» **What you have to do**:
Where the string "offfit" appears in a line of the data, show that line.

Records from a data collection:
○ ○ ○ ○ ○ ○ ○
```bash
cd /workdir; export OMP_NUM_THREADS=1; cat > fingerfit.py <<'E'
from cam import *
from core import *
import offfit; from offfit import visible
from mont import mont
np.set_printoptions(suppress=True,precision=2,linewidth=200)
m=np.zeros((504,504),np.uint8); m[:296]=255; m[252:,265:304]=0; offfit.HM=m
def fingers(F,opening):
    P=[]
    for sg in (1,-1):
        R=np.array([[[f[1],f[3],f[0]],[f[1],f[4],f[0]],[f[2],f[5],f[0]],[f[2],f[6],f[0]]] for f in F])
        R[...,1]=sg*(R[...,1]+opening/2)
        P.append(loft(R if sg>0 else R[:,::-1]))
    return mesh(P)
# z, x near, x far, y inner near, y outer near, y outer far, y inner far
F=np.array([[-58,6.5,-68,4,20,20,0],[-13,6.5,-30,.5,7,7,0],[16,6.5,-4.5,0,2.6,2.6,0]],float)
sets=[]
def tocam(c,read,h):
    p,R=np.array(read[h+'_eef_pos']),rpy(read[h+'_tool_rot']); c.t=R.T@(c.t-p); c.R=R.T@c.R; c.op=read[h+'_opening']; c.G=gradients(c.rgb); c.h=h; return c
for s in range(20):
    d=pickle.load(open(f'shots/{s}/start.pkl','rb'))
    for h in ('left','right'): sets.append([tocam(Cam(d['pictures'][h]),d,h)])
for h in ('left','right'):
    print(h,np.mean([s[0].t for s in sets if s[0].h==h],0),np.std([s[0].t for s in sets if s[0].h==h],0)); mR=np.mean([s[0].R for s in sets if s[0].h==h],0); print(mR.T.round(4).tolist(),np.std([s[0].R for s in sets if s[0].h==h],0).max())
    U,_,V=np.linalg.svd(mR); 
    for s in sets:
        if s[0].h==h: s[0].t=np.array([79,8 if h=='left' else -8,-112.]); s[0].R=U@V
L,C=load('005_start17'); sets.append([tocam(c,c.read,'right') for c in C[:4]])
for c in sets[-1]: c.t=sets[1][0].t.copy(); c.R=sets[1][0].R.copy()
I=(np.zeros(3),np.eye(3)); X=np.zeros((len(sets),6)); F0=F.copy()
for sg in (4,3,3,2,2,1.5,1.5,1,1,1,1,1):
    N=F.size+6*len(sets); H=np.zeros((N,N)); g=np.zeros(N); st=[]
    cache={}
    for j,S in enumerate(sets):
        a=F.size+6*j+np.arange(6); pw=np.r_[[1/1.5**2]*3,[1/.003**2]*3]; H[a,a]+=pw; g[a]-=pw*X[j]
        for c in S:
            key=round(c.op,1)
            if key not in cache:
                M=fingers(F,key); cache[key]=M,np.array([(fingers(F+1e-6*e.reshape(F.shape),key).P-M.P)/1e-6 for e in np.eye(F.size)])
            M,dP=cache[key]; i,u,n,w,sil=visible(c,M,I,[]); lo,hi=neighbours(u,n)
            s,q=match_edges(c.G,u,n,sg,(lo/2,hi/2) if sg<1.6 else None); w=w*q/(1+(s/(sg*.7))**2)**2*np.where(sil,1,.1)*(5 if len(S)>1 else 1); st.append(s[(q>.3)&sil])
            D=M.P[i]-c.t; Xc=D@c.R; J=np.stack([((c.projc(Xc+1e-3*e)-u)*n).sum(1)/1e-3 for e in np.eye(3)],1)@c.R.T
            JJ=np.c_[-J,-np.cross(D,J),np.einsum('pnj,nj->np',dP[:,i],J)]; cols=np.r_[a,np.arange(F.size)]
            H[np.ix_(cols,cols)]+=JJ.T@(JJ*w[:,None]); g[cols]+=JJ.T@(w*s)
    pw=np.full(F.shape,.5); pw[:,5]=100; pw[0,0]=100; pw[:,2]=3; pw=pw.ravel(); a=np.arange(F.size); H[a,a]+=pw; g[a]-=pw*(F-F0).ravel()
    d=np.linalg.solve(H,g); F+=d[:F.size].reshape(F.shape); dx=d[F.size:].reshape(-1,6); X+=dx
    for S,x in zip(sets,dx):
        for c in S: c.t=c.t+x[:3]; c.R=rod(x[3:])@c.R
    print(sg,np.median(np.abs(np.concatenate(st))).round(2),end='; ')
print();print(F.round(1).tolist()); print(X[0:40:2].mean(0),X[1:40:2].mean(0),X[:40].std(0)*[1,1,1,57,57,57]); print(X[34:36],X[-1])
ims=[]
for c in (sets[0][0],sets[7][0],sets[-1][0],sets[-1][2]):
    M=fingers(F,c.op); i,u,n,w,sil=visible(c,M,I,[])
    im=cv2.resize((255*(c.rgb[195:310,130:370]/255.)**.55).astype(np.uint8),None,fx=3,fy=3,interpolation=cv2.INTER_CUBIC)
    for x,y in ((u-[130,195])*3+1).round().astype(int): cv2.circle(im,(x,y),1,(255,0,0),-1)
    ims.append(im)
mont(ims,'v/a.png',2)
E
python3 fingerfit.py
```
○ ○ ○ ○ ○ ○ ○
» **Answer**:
import offfit; from offfit import visible
m=np.zeros((504,504),np.uint8); m[:296]=255; m[252:,265:304]=0; offfit.HM=m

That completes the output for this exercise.